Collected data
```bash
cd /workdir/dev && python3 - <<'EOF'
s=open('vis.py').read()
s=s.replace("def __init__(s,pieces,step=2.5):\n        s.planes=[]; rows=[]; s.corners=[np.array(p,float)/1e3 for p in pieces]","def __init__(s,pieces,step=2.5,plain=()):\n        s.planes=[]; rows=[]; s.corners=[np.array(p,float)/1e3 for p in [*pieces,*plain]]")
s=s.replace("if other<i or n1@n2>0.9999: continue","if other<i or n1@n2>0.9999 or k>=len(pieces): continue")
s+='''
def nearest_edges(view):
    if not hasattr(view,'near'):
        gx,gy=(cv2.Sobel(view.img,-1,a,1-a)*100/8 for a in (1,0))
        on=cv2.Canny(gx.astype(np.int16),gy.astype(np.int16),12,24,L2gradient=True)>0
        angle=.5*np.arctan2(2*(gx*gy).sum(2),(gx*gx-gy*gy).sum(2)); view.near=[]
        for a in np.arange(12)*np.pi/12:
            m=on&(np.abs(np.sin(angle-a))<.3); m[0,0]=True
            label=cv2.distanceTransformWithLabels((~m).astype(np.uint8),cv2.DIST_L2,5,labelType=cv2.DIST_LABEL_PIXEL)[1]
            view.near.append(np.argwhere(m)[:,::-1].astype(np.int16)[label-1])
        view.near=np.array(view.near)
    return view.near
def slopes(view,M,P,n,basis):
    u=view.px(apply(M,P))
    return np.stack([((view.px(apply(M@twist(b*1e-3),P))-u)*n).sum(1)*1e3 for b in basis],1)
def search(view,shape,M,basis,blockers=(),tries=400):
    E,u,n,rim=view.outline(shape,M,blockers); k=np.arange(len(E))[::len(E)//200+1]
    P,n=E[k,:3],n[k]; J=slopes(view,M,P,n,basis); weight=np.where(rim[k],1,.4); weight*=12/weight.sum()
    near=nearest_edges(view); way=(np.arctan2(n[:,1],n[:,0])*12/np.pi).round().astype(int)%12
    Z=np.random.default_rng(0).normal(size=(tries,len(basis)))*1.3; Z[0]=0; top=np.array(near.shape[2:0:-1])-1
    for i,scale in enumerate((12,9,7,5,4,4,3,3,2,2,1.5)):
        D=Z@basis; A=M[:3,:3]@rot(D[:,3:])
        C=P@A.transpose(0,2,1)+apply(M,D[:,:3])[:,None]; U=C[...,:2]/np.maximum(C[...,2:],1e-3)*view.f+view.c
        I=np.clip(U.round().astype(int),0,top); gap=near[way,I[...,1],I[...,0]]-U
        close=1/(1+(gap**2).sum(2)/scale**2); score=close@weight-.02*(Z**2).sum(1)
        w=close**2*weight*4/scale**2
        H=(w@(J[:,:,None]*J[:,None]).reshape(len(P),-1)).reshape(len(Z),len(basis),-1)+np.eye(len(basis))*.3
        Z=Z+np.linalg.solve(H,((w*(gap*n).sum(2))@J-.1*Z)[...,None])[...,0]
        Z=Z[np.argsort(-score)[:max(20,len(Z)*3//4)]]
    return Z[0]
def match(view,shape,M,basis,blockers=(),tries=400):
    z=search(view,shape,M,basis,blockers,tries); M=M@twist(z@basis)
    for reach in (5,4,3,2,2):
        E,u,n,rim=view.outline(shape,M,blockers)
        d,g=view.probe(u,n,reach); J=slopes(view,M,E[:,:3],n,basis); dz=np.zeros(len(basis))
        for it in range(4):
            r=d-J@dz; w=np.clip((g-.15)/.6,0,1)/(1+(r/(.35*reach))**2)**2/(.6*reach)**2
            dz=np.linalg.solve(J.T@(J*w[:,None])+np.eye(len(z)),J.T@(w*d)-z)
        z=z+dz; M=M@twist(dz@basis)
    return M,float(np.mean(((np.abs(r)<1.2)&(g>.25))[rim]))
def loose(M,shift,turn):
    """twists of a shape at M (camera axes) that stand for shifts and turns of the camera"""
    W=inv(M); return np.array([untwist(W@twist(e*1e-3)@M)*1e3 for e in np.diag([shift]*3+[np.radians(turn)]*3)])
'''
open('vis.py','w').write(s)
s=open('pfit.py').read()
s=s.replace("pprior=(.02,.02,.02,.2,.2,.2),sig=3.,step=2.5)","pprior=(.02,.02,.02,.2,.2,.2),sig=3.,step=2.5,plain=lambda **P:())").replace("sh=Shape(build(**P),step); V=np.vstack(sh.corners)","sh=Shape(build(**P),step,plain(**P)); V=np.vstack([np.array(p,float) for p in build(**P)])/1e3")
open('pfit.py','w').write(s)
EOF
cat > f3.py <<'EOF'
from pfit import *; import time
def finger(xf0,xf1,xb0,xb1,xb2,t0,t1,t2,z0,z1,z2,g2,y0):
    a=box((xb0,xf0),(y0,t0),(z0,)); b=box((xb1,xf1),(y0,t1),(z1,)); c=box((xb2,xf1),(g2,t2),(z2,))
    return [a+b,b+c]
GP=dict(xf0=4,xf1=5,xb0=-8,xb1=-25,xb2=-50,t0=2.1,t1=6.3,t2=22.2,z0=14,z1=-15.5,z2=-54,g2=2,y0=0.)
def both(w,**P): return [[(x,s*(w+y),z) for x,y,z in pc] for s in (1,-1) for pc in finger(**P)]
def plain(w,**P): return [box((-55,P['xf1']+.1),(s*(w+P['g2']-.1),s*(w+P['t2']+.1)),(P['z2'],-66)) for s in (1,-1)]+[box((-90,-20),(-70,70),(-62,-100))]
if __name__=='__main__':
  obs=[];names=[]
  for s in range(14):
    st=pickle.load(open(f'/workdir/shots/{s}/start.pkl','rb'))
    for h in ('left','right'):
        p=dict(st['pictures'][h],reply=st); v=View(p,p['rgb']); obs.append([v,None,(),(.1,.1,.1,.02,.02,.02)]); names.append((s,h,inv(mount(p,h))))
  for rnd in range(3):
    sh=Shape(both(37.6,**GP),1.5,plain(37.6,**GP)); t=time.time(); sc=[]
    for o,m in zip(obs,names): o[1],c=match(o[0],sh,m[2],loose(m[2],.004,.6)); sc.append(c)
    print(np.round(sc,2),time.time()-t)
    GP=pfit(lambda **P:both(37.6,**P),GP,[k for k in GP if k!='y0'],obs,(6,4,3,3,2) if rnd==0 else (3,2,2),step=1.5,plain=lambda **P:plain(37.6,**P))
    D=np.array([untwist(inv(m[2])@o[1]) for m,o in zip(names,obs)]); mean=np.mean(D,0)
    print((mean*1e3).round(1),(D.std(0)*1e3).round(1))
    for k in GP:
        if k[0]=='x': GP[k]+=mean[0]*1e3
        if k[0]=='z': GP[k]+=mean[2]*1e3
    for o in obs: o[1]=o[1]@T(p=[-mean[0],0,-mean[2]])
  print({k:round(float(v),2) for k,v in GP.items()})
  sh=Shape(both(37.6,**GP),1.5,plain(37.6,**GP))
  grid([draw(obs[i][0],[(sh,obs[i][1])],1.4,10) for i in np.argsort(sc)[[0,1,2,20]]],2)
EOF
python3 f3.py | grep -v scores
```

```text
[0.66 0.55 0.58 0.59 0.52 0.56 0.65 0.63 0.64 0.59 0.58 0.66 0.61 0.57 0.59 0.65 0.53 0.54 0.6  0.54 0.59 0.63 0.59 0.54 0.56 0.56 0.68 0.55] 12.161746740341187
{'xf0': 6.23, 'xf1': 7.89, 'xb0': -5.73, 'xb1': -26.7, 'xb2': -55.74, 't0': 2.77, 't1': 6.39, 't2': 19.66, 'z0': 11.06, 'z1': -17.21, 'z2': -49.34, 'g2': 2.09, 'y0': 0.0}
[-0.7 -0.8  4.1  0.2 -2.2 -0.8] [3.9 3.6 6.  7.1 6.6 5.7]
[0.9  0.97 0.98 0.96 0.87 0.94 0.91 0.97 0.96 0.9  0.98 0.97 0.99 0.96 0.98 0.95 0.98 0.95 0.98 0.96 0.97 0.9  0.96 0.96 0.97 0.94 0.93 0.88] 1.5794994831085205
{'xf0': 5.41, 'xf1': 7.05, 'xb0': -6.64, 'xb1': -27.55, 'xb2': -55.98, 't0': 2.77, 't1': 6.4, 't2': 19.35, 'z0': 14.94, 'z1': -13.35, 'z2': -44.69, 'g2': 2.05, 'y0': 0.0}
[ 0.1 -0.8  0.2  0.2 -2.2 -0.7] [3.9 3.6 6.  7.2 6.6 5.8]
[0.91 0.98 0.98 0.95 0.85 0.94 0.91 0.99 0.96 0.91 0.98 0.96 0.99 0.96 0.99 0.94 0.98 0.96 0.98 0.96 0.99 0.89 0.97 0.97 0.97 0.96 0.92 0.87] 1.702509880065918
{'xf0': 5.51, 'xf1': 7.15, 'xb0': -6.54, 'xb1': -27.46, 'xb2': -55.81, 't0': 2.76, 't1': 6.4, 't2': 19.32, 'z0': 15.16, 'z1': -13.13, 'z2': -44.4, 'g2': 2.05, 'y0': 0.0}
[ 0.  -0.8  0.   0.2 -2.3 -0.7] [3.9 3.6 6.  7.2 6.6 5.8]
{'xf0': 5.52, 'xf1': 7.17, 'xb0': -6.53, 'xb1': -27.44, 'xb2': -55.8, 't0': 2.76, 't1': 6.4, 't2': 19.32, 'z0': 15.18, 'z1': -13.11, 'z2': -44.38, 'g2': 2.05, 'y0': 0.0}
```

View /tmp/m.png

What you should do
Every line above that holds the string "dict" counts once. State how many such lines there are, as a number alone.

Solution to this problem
2